Nous proposons que cette organe disciplinaire fonctionne sur la même base qu’une cour d’assise, et ainsi, ce dernier ne pourra plus être sujet à caution, ni considéré comme organisme  partial et paritaire.

 

Il est impératif que les lanceurs d’alerte puissent être beaucoup mieux protégés avec un statut qui leur soit propre et qu’il y ait un réel suivi judiciaire des crimes et délits révélés.

 

 

Culture et médias

Nous constatons que les médias font la part belle au sensationnel qui attire le lecteur ou le téléspectateur au détriment d’articles, de reportages, d’enquêtes et de débats de fond. Les journaux écrivent surtout ce que leurs lecteurs fidèles ont envie de lire et pas ce que leur conscience d’éditorialistes libres aurait envie de coucher sur le papier.
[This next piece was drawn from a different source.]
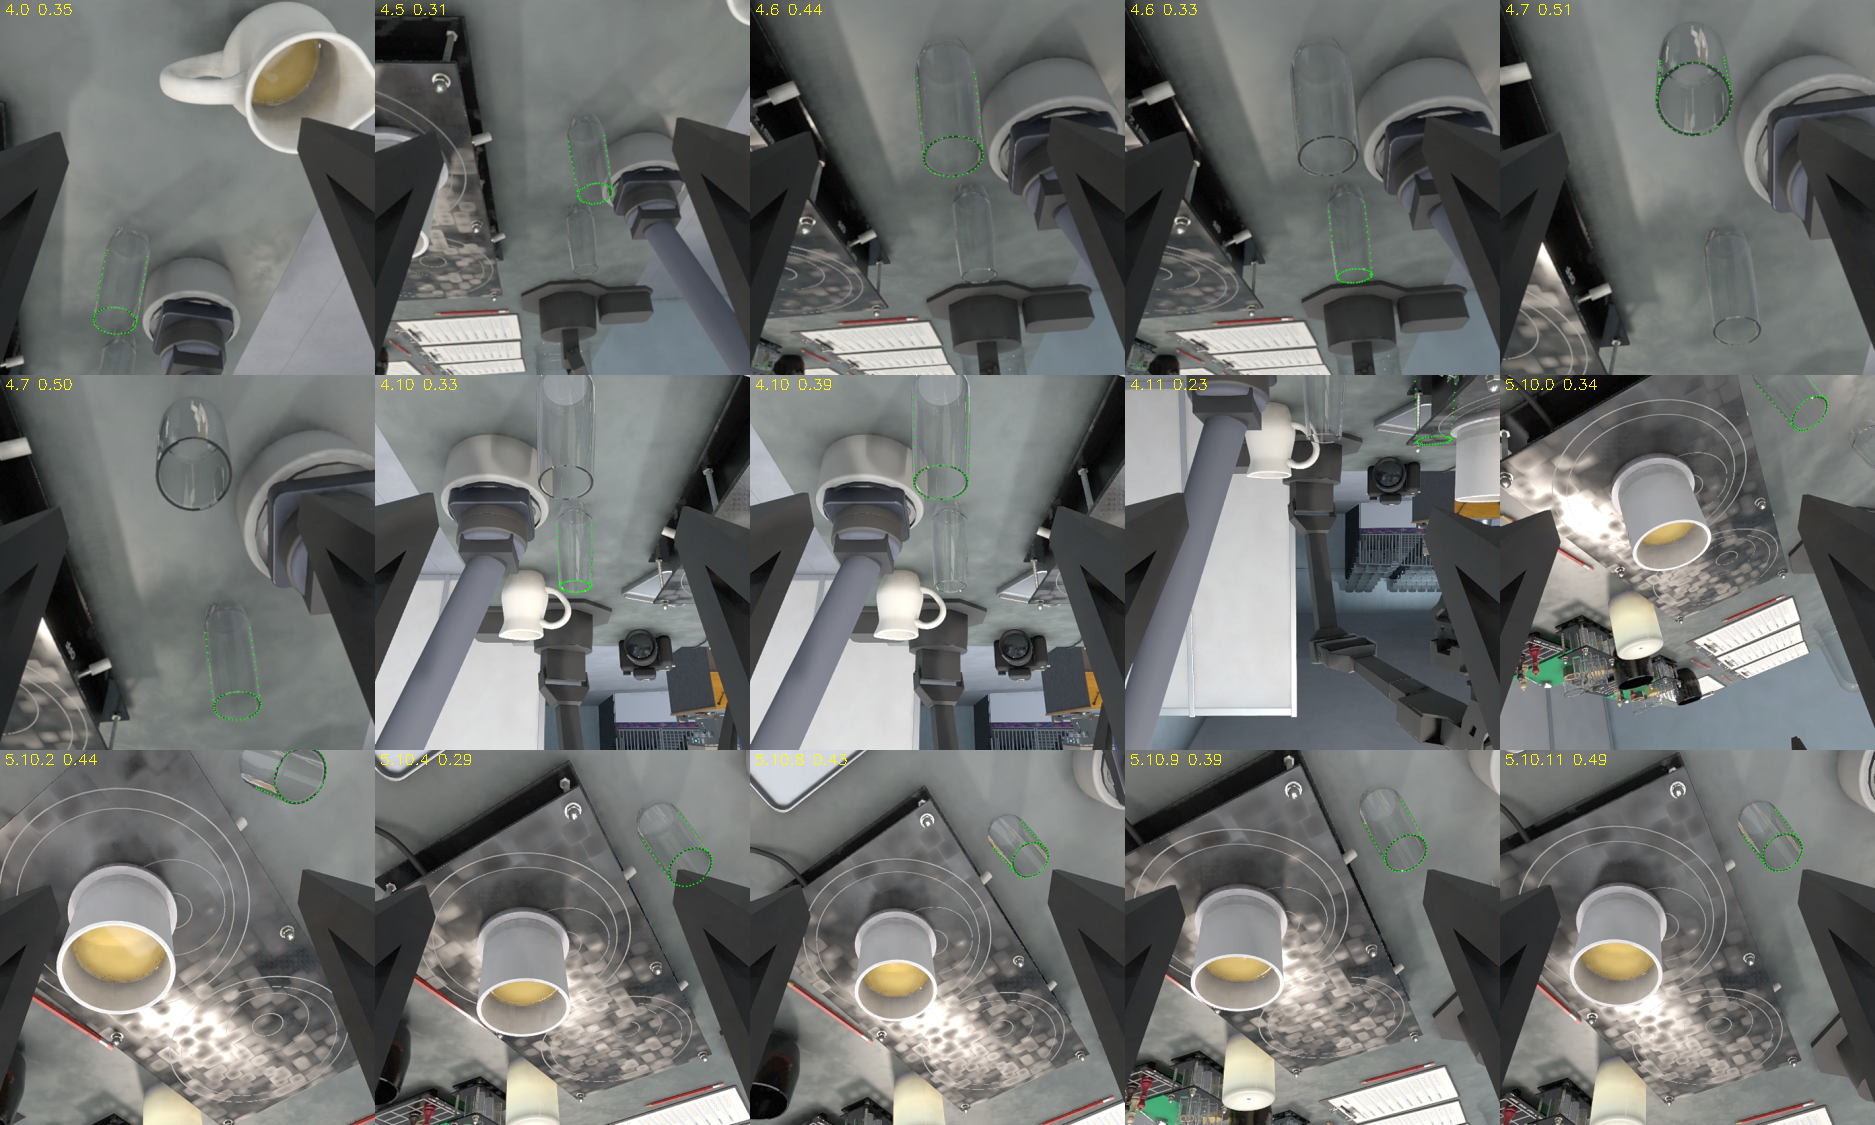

Le flux d’informations accessibles aux citoyenNes est devenu considérable. Une information chasse rapidement l’autre. Les citoyenNes ne sont plus en capacité d’en distinguer la véracité.

Nous proposons que les citoyenNes quel que soit leur âge soient formés à exercer leur esprit critique dans le cadre de l’éducation nationale, de l’éducation populaire, des associations.

 

Signataires :

Jacques Gruat La Forme, ex-BNA; membre du CFCF, fédération du Rhône ;

Aniami Mchangama, fédération du Val-d'Oise ;

Etienne Trentesaux fédération des Bouches-du-Rhône ;

Martine Charpy, fédération du Rhône ;

Patrick Kineider, fédération du Rhône ;

Dacia Mutulescu fédération de Paris ;

Yves Livenais fédération de la Charente-Maritime ;

Tiffany Ermenault, conseil fédéral du Val-de-Marne ;

Dominique Ramuscello, fédération du Tarn ;

Marie-France Koro, fédération des Français à l'étranger ;

Christophe Fragny, maire de Saint-Léger (58), fédération de la Nièvre ;

Brigitte Nabet Girard, section Vayres - Izon fédération de la Gironde ;

Mylène Canevet fédération du Maine-et-Loire ;

Danielle Le Coq, société civile (22) ;

Anne Laveret, société civile (38) ;

Françoise Gruat, société civile (69).